RI delegation calls on Congress to restore CHIP funding


PROVIDENCE, R.I. (WPRI) — Rhode Island’s entire congressional delegation is calling on their Capitol Hill colleagues to restore funding to the Children’s Health Insurance Program (CHIP).

The program provides low-cost medical coverage to millions of kids nationwide.

Rhode Island’s funding for the program is set to run out next March if Congress does not renew it.

“The federally funded Children’s Health Insurance Program is responsible for covering tens of thousands of children and pregnant women in Rhode Island. It has helped our state become a national leader in ensuring that all of our children have access to high-quality affordable health care, and,” said Congressman David Cicilline, who led 88 of his colleagues in calling on Speaker Paul Ryan to bring a bill reauthorizing CHIP to the House floor.

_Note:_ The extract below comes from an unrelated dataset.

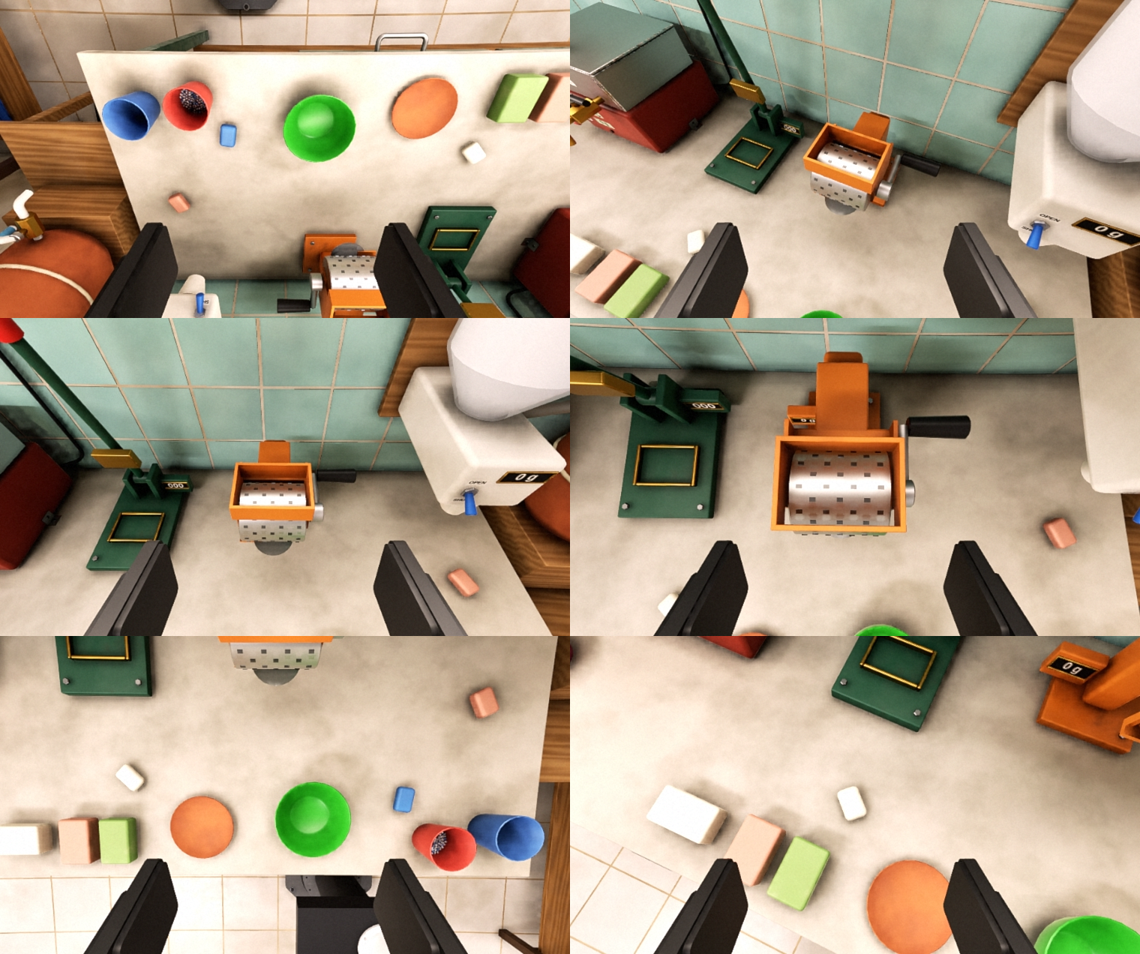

“Across the country, almost 9 million children stand to lose coverage,” he continued. “Americans overwhelmingly want Congress to support health care for children and pregnant women through CHIP, and I urge Speaker Ryan to allow the House to take a vote on reauthorization immediately.”

The CHIP program currently covers 27,000 Rhode Island children and pregnant women for a total of $74.9 million. Officials said 80 percent of that comes from federal funding.

“CHIP has been successful here in Rhode Island and the program’s benefits are clear: it helps kids with limited means see a doctor and get preventive care, including vaccinations,” Sen. Jack Reed said. “In addition to positive health outcomes, studies show that programs like CHIP and RIte Care translate to educational and economic gains. Healthy kids have better school attendance and greater productivity when they grow up. When you add it all up, CHIP is a win for kids and a win for taxpayers and it should be reauthorized with overwhelming bipartisan support.”

The congressional delegation held a news conference Friday at Meeting Street, flanked by the students who go to school there.

“Meeting Street works with 5,000 children each year with more than two-thirds of our children from low income families that depend on programs like CHIP,” Meeting Street President John M. Kelly said. “You cannot have healthy, productive adults and a healthy, thriving community if you don’t first invest in the health of our children. Children’s health must be a priority for us all.”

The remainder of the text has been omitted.